Choose your own topping
This week tickets went on sale for next year’s Glastonbury and promptly sold out even quicker than ever before. The result of all this incredible ticket buying enthusiasm was our complete failure to acquire any for the first time in six years. And the result of that is finding myself in a seriously bad mood for most of this week as we tried to consider alternatives of what we can do for the summer next year instead.
As you may remember from this year’s festival, one of the regular treats of any Glastonbury is the pizza, specifically the rocket pizza on offer at our favourite food stall. So, I thought, as we’re not going to get the opportunity to have the real “make me one with everything” pizza topping experience, then I’d just have to make my own. And if I got to take out my frustration on a malleable ball of stretchy dough.
Meanwhile, a couple of weeks ago when I was cooking with rabbit, I ordered the rabbit from my usual source for the more unusual meats I often end up cooking on here. Given that you have to pay for shipping anyway, I figured it wouldn’t make sense to order just a rabbit, so I added some other meats to the order, meat that could just live happily in the freezer until called on to do its duty. One of those meats, after the success of using it before, was crocodile. So, now, when trying to think of what else could go on my pizza, my mind returned to crocodile.
At the end of the day a pizza is just a form of bread and, as a result, you can use most things as a topping (I guess you don’t really even need tomato or cheese if you don’t really want them, in fact there’s so few elements that are required for a pizza that it’s hard to see what actually defines one). Of course you can see where this is going, a crocodile pizza!
We already know the sorts of things that crocodile goes with, sweet fruit and spicy chilli, so I wanted to utilise this knowledge but use the crocodile in a different format to before. So, while I waited for my pizza dough to prove and grow in size, I decided to chop up my crocodile steaks and marinade them with chilli, lemon juice, olive oil and garlic.

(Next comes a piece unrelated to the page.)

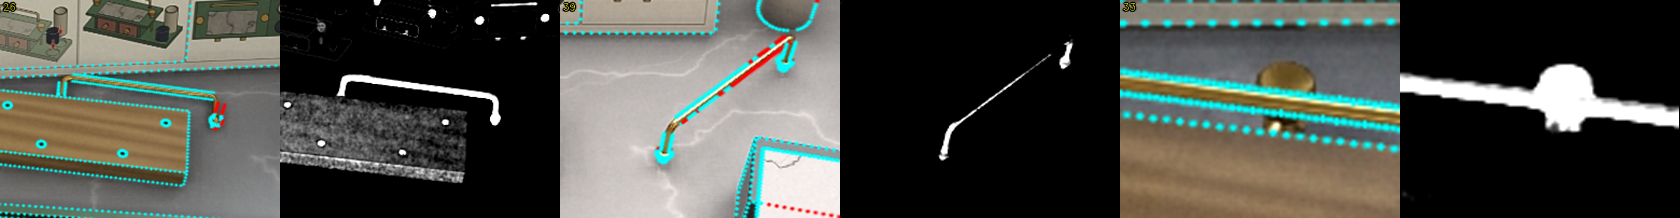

Having done this, I then turned my thoughts to what could go with my crocodile topping. Crocodile pizza on its own isn’t odd enough, I wanted a creative combination. Remembering the excellent effect that the taste and texture of a sweet mango had given my crocodile skewers, this was something that I wanted to replicate on the pizza. I’ve never really understood the appeal of the “Hawaiian” pizza, the one that comes with ham and pineapple, although that’s partly because ham and pineapple isn’t a combination I like very much at the best of times and, on a pizza, it’s usually cheap versions of both. That’s not to say that the idea that the sorts of meat and fruit combinations that work elsewhere can work on a pizza doesn’t appeal.
Then Professor Plum pointed this recipe out to me. It’s a peach and balsamic pizza. Peach on a pizza? I’d never considered it, but baking peaches or having them in salads is something that definitely works, so why shouldn’t it here? In the end, as I stretched out my pizza dough and made a sauce from tomatoes, garlic, onions and herbs, I settled on a topping that consisted of mozzarella, my marinated diced crocodile, bacon, peaches, rocket and a balsamic reduction.
I fried the crocodile briefly to brown it a little and then added it with the other toppings, bar the rocket and balsamic, to the pizzas I popped them in the oven and invited some fellow Glasto failures around to drown our sorrows in wine and exotic pizza. These special guests have previously appeared in these pages and go by the pseudonyms of Reverend Green and Captain Brown (in the Lounge) and had tasted my crocodile skewers before, so I was interested to see their opinion on this latest tetrapod tastiness.
As the pizza baked, discussion turned to our other options for next summer, which can be summarised as follows:
– Wait for returned tickets to go on sale in the spring and get some then
– Get a job working for Oxfam at the festival
– Move to the village of Pilton and get the tickets offered to locals
– Form a band that makes it big between now and the summer, ensuring that they get booked to play
– Start dating Alexa Chung/Kate Moss/Cara Delevingne/whatever celebrity is sure to manage to get tickets without having to go through the normal process
Given that none of these, including the first one, seem all that likely, it might have to be a case of watching from home and going to a different festival. At least we can hope for one with pizza.
It’s going to be a little while before I can get completely over the crushing disappointment of ticket purchase failure, but you can’t really stay totally mad when there’s good pizza on offer. And this was good pizza. I have to admit that I was a little concerned that all the disparate elements might not come together into something that worked as a whole, but it was a thoroughly pleasant experience. Reverend Green and Captain Brown appeared suitably impressed, and presumably now think we mostly dine on monstrous reptiles round here. All in all a successful evening, even if the morning was a little less so.
Professor Plum in the Dining Room: It wasn’t quite as nice as barbequed crocodile (and it definitely wasn’t as nice as getting Glasto tickets would have been) but it was still tasty, and there’s nothing quite as comfort-foody as homemade pizza. Also, halfway through making it Colonel Mustard turned to me and said “We do eat some weird stuff, don’t we?” which is the first time he’s acknowledged that.